Mohamed ElBaradei submitted a letter of resignation on Wednesday to interim President Adly Mansour, the former head of the Supreme Constitutional Court who has taken over control of the country following military action that deposed Morsi in early July. Mansor had named ElBaradei as his deputy for foreign relations.

[PHOTOS: Egypt Sit-Ins Turn Violent]

ElBaradei wrote he is not willing to accept responsibility for "one drop of blood" following two fatal police assaults on sit-in camps of Morsi supporters. Violence will only produce more violence, he said, warning of the increased polarization of the Arab state.
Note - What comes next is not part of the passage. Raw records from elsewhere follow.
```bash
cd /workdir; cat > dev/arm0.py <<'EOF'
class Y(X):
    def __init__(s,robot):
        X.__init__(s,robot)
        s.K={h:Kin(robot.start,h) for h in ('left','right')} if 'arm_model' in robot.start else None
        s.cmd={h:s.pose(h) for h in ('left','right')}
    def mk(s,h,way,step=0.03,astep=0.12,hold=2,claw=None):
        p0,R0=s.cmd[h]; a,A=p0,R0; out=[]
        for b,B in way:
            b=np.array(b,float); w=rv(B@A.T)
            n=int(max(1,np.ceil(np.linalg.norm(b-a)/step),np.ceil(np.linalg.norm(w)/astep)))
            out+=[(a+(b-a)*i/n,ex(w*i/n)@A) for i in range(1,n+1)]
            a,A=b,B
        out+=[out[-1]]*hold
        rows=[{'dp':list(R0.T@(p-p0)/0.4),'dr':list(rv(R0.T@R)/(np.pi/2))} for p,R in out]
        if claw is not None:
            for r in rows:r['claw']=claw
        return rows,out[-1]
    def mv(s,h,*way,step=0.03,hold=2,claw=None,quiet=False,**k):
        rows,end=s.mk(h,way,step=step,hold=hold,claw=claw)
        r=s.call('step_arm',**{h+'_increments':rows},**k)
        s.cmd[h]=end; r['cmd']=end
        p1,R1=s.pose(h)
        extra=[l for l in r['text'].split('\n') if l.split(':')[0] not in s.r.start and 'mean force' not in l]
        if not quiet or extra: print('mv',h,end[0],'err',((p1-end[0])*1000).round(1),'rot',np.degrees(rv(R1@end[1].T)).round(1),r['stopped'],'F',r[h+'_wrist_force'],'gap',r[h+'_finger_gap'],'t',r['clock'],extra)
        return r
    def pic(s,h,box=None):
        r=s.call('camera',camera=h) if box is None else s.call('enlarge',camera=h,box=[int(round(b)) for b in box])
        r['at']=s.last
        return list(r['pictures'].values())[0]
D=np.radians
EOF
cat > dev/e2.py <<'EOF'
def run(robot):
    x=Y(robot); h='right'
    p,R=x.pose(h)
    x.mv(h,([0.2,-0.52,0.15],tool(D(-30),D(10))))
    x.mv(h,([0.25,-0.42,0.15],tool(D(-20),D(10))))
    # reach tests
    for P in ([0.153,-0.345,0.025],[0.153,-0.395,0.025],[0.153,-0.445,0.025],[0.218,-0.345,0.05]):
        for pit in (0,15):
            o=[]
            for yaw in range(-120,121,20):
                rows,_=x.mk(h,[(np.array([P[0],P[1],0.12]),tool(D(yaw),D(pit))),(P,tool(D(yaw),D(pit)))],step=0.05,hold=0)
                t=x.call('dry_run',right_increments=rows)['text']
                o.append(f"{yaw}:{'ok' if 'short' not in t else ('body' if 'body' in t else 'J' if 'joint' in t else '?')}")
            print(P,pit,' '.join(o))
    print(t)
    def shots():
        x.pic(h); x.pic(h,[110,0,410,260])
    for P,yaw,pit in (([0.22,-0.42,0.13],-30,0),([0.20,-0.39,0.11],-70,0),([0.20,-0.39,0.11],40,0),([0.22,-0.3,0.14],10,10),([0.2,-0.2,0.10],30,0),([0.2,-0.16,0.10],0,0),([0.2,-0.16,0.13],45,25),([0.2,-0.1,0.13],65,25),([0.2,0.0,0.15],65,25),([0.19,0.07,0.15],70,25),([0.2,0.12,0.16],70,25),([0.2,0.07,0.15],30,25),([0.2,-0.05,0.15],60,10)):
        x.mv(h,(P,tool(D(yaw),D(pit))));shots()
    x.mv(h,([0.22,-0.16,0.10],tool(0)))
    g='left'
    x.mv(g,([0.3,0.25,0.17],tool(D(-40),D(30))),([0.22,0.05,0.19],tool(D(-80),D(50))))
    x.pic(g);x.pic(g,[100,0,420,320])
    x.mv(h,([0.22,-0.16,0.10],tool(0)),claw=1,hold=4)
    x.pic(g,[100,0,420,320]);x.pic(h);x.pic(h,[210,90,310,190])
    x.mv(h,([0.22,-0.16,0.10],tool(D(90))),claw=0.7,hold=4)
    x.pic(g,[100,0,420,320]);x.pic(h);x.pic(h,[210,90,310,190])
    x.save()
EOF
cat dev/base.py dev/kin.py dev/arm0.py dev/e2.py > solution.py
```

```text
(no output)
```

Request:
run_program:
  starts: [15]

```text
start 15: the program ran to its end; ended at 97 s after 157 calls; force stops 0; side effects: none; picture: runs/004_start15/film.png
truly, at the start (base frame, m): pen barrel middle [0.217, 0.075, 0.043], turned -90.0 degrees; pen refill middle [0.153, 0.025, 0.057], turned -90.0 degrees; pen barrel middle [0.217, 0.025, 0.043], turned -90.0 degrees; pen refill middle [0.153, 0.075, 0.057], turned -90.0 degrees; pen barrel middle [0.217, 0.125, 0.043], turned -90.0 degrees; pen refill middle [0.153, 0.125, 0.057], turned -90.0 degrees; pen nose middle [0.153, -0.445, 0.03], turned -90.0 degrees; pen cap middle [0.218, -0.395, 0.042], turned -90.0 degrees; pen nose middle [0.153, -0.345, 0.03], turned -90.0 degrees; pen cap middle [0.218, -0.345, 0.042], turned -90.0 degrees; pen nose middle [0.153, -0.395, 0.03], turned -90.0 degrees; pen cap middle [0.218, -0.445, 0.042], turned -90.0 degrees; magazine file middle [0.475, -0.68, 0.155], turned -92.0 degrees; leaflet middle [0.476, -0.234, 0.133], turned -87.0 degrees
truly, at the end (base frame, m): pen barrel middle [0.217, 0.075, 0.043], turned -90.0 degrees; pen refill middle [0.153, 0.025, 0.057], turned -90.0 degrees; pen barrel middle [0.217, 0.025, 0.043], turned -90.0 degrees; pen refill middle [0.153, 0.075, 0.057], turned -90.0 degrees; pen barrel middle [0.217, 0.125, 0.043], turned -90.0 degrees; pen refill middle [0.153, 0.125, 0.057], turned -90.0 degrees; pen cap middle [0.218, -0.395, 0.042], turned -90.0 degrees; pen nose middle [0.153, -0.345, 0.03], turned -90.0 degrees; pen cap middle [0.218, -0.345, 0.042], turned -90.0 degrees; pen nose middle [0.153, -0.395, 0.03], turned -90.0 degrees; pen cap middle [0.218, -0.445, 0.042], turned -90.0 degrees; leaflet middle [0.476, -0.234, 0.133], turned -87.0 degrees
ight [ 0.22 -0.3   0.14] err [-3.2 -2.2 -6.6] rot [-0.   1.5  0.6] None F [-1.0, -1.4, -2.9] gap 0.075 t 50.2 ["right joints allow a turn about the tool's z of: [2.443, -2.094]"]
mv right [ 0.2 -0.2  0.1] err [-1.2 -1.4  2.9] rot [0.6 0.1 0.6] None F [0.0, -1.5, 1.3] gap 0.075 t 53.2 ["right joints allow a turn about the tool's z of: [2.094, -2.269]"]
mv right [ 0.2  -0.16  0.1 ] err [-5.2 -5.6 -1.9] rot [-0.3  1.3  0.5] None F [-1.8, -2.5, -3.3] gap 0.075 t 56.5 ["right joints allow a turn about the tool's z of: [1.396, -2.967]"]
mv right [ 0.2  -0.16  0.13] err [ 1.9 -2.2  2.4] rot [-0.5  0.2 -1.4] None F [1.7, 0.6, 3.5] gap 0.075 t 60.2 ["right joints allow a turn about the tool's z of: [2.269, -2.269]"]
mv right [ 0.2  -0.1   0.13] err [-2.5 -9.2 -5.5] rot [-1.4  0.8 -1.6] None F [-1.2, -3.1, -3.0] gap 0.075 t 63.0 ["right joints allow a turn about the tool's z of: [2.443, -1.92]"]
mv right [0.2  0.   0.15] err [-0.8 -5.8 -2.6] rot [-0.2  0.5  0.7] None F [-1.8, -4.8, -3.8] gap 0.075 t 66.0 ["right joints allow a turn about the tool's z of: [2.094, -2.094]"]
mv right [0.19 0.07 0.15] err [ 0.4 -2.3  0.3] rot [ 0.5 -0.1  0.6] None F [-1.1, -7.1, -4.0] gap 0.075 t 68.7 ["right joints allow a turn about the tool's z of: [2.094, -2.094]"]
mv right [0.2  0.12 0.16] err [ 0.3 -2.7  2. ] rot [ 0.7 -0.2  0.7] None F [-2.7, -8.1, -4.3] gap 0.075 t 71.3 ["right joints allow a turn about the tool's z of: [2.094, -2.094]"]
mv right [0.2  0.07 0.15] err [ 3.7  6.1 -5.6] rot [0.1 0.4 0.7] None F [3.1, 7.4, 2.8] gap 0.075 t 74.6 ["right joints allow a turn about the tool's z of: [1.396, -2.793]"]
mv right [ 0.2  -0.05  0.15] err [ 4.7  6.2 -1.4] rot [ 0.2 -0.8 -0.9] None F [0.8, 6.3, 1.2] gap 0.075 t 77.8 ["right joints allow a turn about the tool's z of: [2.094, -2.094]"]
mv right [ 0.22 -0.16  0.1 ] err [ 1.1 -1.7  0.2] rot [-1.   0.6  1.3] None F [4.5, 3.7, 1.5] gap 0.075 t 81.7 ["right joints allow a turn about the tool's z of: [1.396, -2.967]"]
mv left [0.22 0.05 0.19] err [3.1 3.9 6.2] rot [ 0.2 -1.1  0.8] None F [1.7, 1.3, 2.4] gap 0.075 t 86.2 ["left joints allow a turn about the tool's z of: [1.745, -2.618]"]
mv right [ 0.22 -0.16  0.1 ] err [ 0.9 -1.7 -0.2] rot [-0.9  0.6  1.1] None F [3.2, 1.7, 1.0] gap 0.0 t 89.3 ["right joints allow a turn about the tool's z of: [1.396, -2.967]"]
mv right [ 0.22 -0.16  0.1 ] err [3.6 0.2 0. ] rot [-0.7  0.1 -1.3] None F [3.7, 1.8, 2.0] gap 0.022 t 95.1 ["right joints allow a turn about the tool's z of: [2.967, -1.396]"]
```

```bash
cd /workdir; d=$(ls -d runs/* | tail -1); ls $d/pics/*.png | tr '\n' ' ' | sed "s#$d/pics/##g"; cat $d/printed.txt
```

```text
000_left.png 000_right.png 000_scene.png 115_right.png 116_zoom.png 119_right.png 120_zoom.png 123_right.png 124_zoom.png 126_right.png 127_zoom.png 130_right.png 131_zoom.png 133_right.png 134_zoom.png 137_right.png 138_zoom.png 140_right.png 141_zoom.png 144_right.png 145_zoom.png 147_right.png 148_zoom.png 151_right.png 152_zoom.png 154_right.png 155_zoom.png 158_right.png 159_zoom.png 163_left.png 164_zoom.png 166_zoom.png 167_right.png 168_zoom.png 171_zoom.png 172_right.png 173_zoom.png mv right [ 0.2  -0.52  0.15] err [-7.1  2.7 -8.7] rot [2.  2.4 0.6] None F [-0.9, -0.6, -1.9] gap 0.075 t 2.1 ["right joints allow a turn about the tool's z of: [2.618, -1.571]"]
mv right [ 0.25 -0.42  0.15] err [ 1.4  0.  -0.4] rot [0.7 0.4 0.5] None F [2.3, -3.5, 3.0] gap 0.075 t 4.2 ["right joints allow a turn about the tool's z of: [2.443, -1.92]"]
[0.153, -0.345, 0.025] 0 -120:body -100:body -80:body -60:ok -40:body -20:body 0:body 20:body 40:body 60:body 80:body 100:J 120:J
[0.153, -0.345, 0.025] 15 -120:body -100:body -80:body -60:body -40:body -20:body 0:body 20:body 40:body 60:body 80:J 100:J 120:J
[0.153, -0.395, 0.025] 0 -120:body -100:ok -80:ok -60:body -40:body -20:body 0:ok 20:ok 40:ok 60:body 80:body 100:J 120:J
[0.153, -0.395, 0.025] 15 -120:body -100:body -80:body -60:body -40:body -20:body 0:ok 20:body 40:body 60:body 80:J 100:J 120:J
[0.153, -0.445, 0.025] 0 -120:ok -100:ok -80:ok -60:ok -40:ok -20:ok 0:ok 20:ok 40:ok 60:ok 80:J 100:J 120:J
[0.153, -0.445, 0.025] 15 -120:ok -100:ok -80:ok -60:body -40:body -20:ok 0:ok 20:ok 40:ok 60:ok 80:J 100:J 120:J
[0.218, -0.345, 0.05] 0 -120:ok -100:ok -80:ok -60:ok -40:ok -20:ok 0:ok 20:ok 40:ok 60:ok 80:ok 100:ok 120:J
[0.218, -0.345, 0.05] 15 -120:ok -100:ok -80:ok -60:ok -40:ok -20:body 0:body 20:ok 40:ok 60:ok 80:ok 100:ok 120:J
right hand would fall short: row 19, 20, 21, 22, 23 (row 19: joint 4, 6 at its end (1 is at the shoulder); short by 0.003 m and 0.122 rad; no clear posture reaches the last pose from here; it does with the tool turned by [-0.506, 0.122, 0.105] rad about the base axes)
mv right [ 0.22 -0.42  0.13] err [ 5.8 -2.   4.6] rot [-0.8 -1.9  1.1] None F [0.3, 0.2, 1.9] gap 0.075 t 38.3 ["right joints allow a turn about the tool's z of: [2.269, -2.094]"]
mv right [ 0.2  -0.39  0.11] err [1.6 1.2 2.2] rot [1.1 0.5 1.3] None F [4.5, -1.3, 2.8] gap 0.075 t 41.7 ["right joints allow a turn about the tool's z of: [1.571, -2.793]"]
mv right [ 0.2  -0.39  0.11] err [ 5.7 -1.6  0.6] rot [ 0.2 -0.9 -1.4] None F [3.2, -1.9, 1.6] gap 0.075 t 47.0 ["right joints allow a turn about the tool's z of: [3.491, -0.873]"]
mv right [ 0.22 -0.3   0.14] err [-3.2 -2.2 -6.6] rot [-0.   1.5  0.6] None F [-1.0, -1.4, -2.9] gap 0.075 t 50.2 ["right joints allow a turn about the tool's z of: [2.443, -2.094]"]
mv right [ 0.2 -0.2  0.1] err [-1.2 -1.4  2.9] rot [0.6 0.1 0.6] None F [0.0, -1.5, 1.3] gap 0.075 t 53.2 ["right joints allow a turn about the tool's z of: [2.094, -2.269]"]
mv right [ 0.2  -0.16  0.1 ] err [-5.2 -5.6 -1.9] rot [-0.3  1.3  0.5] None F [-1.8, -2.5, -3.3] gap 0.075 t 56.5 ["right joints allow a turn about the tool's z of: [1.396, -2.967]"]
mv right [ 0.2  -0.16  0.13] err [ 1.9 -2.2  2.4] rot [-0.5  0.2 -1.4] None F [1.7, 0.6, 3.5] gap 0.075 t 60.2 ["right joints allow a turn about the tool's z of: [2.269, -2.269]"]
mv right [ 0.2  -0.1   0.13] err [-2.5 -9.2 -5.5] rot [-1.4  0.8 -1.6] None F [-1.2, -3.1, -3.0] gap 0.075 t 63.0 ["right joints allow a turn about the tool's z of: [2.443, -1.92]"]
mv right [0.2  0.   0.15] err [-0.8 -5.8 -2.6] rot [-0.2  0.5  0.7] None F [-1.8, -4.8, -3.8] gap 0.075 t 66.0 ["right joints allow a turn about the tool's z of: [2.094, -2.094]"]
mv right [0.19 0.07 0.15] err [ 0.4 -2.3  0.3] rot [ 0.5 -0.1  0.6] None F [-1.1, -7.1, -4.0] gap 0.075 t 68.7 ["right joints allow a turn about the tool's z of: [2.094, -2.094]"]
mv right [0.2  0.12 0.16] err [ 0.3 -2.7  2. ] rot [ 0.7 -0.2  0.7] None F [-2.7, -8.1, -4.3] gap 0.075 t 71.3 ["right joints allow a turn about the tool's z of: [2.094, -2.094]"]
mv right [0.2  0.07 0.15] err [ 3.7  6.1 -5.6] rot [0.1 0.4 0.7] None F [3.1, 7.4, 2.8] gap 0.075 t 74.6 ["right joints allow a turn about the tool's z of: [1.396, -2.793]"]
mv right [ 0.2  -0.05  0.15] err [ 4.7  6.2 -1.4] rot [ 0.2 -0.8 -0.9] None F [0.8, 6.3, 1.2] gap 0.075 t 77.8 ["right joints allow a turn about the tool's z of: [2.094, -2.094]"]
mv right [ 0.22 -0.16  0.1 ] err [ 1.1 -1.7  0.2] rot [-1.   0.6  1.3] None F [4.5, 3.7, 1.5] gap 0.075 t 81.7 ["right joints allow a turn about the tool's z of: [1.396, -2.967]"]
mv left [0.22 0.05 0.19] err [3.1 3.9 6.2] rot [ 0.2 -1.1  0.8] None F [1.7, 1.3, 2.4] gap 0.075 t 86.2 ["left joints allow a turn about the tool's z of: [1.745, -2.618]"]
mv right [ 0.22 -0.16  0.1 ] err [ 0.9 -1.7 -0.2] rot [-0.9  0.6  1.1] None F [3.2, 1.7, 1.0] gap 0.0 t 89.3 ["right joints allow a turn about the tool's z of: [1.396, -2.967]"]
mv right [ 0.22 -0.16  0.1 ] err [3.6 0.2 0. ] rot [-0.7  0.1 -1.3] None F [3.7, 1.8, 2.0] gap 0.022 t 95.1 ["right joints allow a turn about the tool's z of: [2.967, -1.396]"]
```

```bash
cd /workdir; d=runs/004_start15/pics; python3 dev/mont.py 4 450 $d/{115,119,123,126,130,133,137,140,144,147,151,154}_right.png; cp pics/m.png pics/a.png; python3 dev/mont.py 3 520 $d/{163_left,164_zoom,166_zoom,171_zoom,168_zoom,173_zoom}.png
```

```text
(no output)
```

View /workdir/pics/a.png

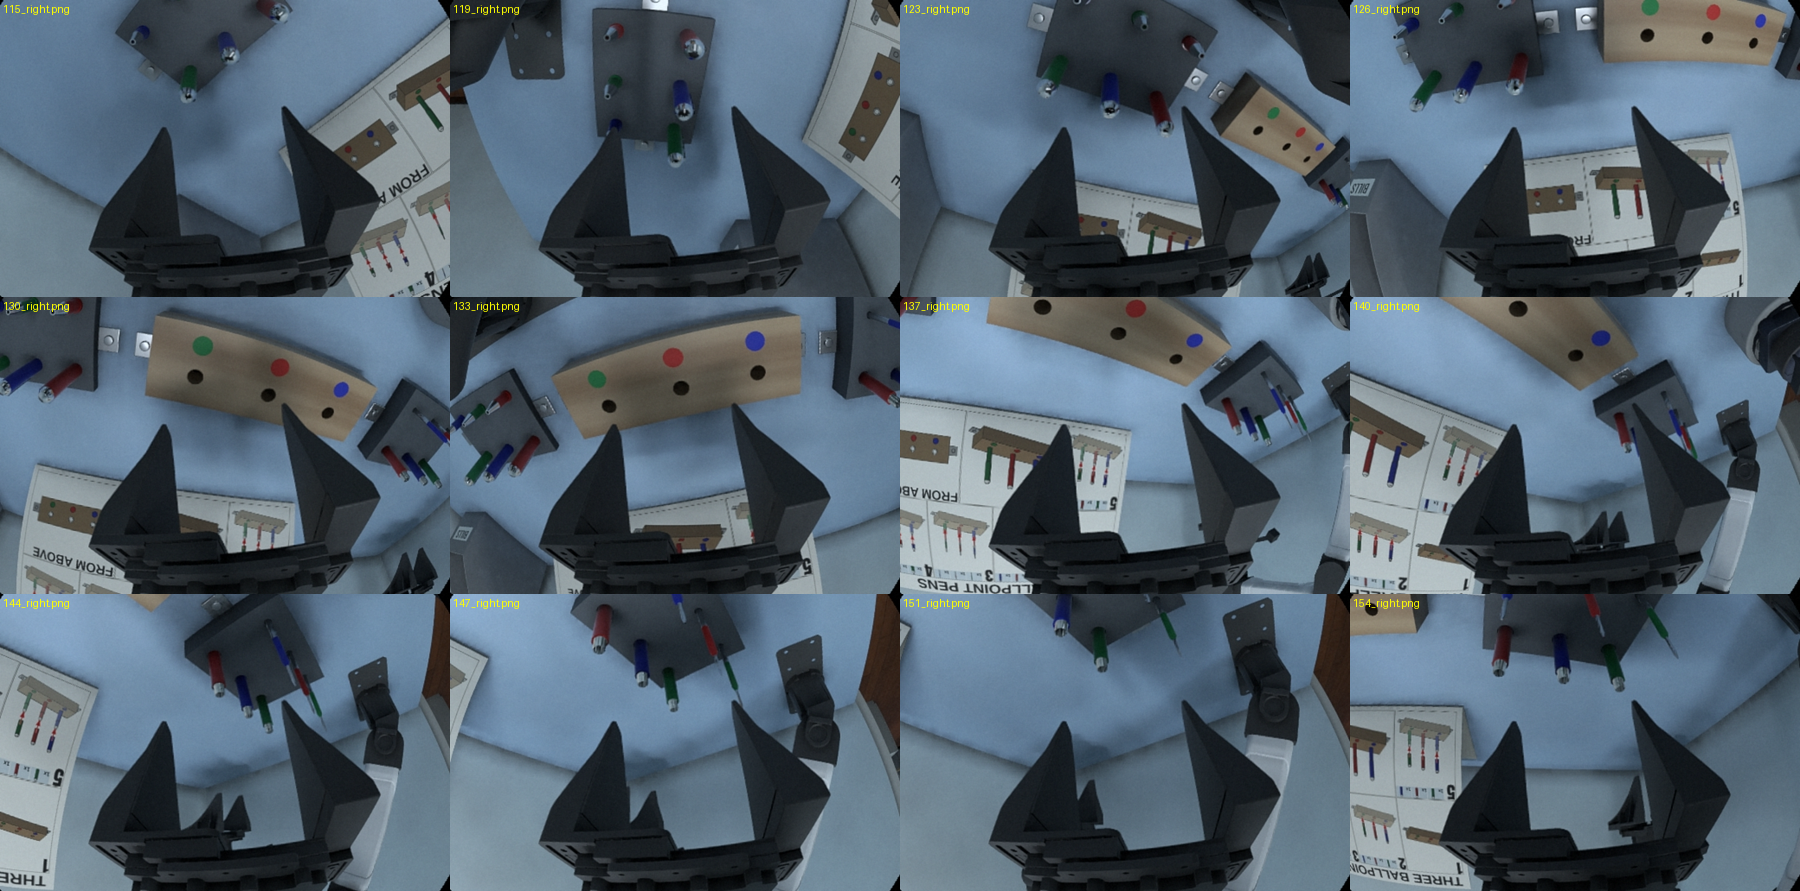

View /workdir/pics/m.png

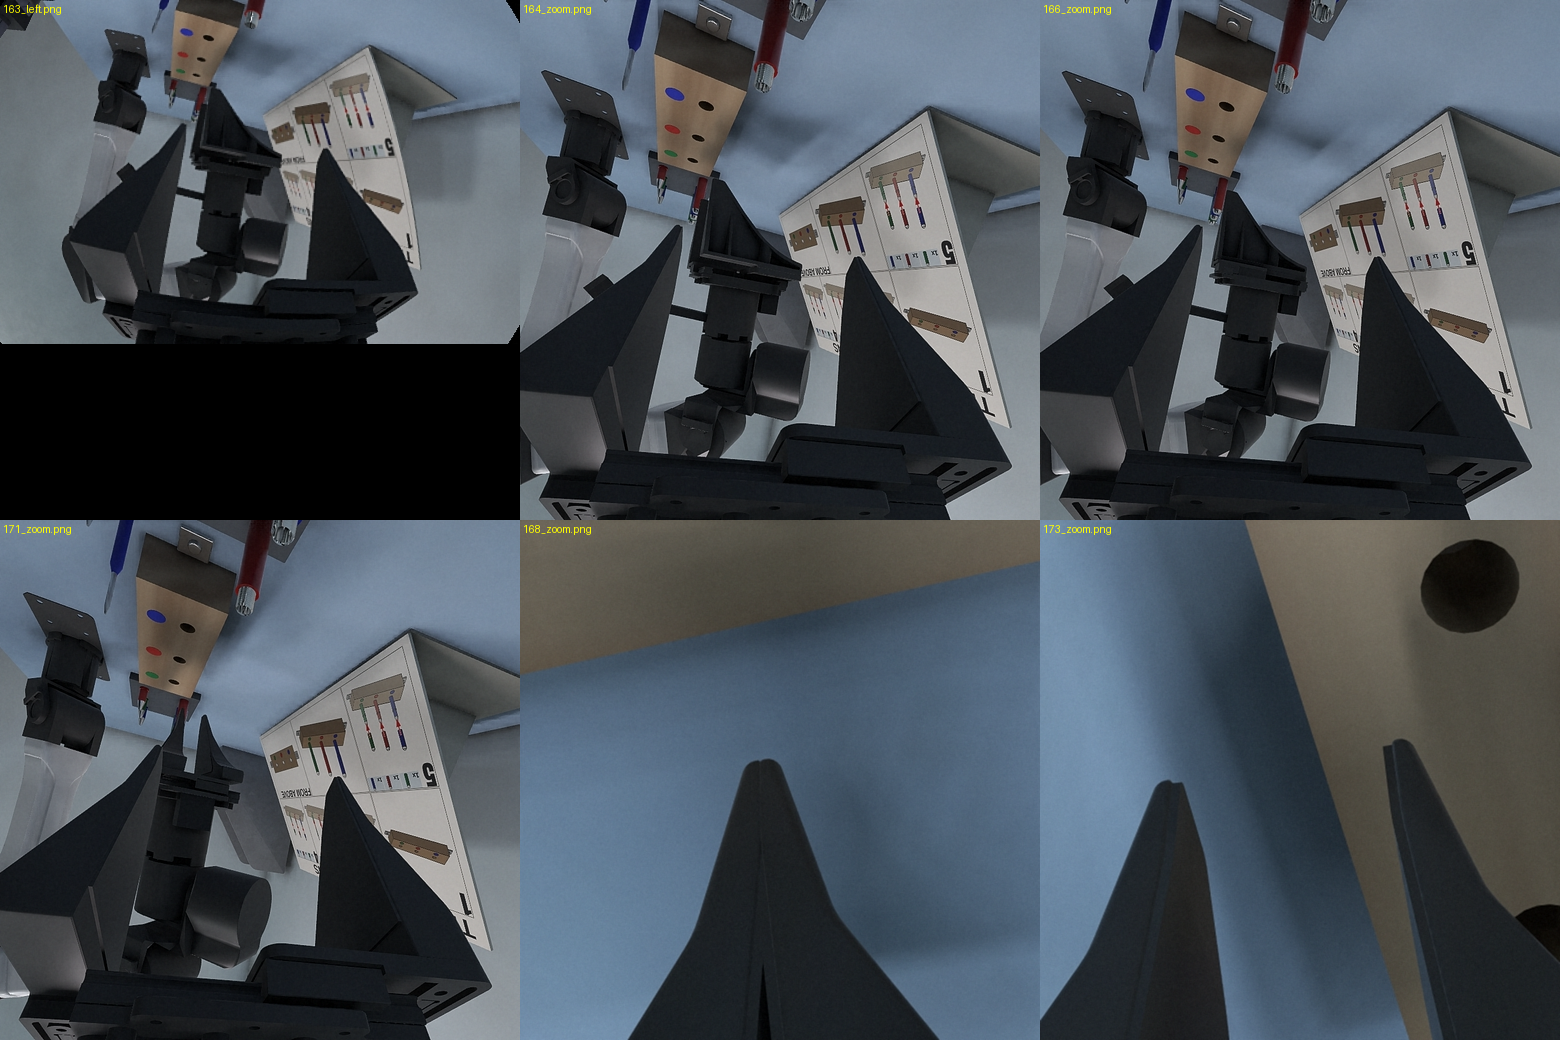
"I saw that there were peaceful ways to end this clash in society, there were proposed and acceptable solutions for beginnings that would take us to national consensus," he wrote, according to Reuters. "It has become difficult for me to continue bearing responsibility for decisions that I do not agree with and whose consequences I fear. I cannot bear the responsibility for one drop of blood."

The White House strongly condemned the violence in Egypt, saying it will "only make it more difficult to move Egypt forward on a path to lasting stability and democracy," according to a statement released Wednesday. The administration calls on the new Egyptian authorities to allow their citizens to protest, among other "basic human rights."

"The world is watching what is happening in Cairo. We urge the government of Egypt – and all parties in Egypt – to refrain from violence and resolve their differences peacefully," the statement said.

[READ: Egyptian Troops Move Against Pro-Morsi Sit-In]

The former vice president received a joint Nobel Peace Prize in 2005. He also served as director general of the International Atomic Energy Agency, the United Nation's main nuclear regulatory body, which shared the prize.

Egyptian TV reported security officials moved in on protest camps earlier Wednesday with tear gas and armored personnel carriers. Al-Arabiya TV depicted images of clouds of smoke rising over the protest site.

At least 250 people have died in Egypt since Morsi was removed from power on July 3. The U.S. administration has so far refrained from classifying the incident a coup d'etat, despite criticism from some members of Congress.

Sen. Rand Paul, R-Ky., unsuccessfully attempted to cut the $1.5 billion in aid the U.S. gives to Egypt, which has long enjoyed robust military sales from the U.S.